After passing through the beam exit window, the beam was collimated by two cylindrical brass collimators of ${3.3}~{\rm cm}$ thickness each having a circular shaped aperture of ${10}~{\rm mm}$ diameter to reduce primary radiation exposure of the in-beam MR scanner. In the neighbouring treatment room, a beam line mounted on a 360 degree rotatable isocentric gantry with a ferromagnetic mass of about ${110}~{\rm T}$ was present. The earth magnetic field at the facility was about 50 μT (National Centers for Environmental Information 2018).

2.2. MR scanner

An open low-field MR scanner was chosen for this study because, as compared to high-field MR scanners, it provides larger flexibility to transport the beam to the field-of-view (FOV) and position study objects and dosimetry equipment in the FOV, smaller susceptibility artifacts, a lower specific absorption rate (SAR) allowing for real-time imaging and tumour tracking without flip angle restrictions, and lower costs (Hayashi et al 2004, Simonetti and Ahmed 2017).

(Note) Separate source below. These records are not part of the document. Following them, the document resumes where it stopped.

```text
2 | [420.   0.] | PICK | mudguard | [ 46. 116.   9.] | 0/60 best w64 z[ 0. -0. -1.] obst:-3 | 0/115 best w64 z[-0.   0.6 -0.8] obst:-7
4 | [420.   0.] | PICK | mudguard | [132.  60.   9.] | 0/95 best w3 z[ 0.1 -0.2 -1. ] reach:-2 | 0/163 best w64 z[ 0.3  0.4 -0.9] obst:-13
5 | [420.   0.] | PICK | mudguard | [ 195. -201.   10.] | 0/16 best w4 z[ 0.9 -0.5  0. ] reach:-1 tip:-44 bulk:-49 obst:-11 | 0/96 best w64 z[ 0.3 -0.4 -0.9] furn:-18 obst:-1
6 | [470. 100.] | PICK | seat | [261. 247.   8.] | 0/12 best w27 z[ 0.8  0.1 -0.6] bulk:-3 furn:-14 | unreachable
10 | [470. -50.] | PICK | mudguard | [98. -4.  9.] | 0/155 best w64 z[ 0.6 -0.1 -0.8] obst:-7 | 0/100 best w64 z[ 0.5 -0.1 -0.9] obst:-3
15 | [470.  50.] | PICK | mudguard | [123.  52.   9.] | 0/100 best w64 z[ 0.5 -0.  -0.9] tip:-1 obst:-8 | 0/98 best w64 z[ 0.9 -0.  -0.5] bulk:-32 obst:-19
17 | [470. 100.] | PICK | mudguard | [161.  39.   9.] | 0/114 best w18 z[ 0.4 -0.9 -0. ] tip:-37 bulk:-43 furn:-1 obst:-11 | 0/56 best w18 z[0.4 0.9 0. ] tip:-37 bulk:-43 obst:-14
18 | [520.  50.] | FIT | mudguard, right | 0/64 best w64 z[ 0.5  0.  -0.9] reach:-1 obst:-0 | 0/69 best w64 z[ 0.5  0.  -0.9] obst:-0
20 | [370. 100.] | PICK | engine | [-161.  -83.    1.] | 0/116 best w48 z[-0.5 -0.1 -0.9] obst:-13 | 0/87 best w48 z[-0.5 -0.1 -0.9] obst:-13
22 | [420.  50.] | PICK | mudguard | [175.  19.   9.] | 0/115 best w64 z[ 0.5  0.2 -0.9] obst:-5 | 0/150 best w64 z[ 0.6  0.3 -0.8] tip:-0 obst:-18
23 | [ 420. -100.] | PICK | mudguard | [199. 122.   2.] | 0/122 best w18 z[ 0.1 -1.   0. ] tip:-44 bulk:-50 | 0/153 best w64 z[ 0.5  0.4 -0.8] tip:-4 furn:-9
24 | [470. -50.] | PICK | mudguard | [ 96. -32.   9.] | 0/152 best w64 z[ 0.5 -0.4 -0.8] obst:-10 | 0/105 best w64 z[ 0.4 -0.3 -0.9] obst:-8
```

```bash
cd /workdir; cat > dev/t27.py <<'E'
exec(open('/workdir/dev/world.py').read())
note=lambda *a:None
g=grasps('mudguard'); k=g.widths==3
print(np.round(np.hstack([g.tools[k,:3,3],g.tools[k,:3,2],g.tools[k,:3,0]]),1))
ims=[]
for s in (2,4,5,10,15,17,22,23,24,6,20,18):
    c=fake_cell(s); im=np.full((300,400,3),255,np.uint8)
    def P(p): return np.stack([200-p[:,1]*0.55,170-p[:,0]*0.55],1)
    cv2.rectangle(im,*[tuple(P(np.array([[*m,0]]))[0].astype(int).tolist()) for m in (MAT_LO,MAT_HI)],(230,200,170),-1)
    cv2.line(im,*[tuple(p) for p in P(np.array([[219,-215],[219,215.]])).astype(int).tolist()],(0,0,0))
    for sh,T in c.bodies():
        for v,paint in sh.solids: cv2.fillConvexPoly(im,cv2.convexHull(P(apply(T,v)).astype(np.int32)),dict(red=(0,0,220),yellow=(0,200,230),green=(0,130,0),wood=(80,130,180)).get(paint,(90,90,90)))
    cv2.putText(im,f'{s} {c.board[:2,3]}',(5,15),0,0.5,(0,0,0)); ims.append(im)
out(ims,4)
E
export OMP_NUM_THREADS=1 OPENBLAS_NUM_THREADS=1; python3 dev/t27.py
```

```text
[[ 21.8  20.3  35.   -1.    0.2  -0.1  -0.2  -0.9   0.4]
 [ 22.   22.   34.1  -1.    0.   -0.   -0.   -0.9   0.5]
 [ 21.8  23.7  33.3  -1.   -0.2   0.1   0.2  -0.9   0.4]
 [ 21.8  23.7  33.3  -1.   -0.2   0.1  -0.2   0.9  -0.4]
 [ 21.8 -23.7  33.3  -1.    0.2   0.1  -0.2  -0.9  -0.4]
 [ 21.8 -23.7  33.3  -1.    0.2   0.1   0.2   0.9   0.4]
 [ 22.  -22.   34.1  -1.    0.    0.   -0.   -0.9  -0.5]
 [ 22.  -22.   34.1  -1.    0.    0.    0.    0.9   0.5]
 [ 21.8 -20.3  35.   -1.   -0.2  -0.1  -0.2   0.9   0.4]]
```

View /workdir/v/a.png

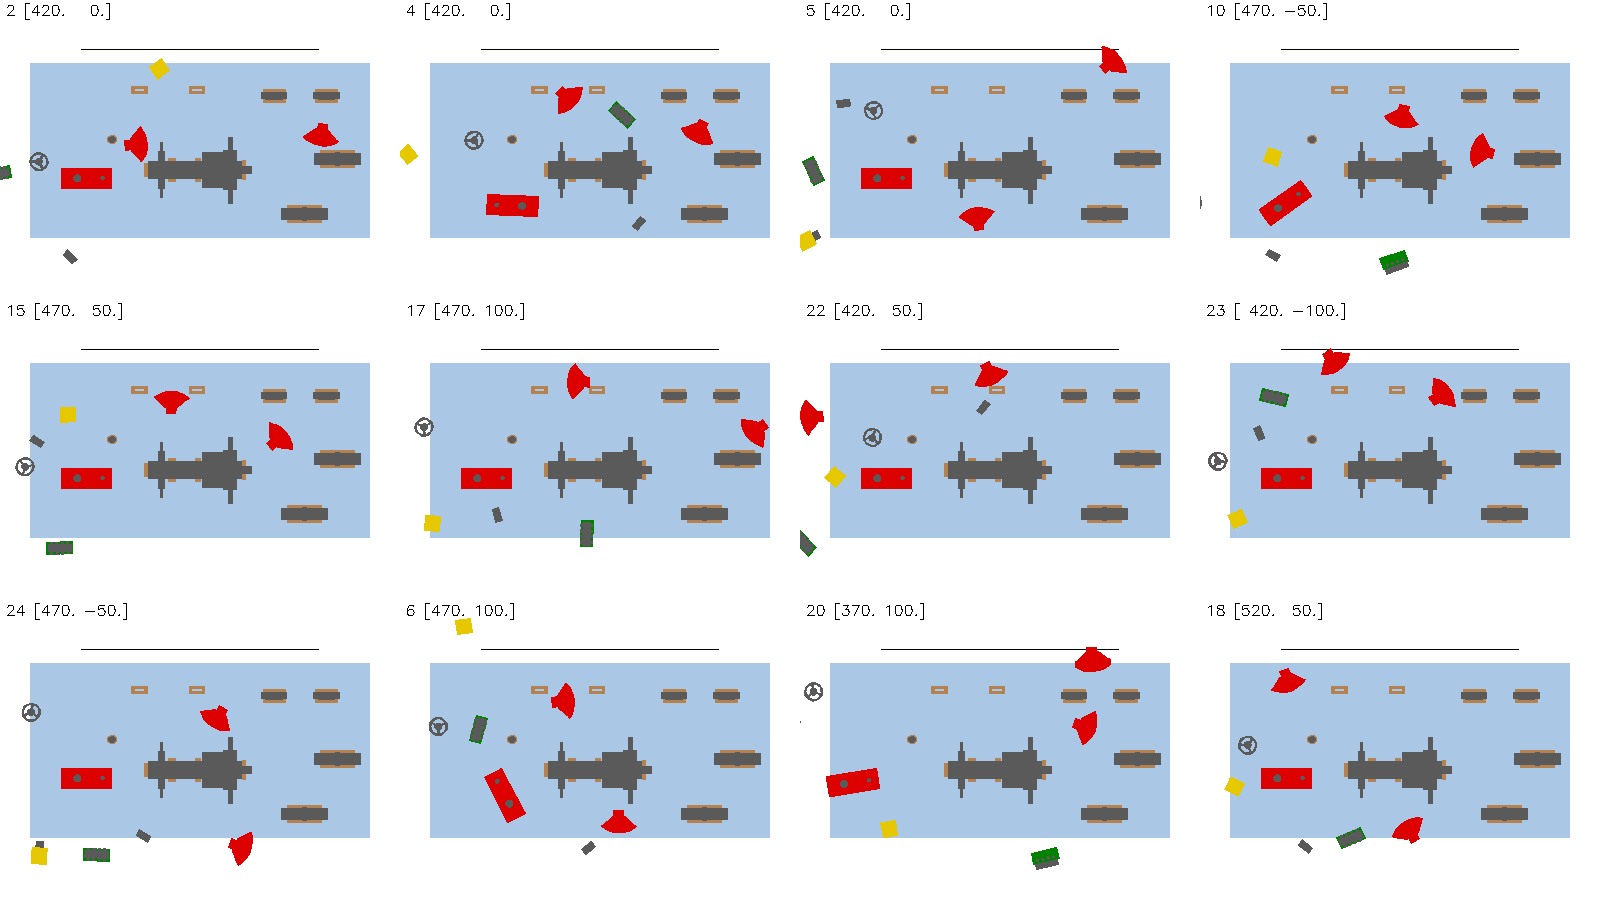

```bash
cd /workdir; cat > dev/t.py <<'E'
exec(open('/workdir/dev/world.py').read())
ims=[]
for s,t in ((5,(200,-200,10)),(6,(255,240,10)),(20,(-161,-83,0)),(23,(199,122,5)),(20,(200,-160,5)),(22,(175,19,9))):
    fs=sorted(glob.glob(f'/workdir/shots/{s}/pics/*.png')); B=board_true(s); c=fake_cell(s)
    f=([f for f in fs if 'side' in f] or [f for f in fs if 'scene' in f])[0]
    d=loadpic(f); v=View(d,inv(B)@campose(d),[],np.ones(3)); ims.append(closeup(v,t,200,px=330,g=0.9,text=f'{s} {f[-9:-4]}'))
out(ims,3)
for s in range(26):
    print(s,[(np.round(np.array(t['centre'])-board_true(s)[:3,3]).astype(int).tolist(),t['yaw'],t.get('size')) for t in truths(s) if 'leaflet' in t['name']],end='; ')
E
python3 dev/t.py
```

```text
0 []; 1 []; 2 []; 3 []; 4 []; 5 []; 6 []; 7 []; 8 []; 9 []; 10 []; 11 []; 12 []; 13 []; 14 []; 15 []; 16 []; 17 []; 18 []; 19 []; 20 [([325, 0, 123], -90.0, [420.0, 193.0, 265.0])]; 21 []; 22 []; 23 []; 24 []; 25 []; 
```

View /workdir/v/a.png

Although the signal-to-noise ratio of low-field scanners is lower than in high-field scanners, it is expected to be sufficient for anatomical imaging and organ motion tracking in radiation therapy (Fallone et al 2009). Furthermore, on-board low-field MR imaging has been shown to outperform on-board computed tomography imaging in MRiXT regarding organ visibility (Noel et al 2015).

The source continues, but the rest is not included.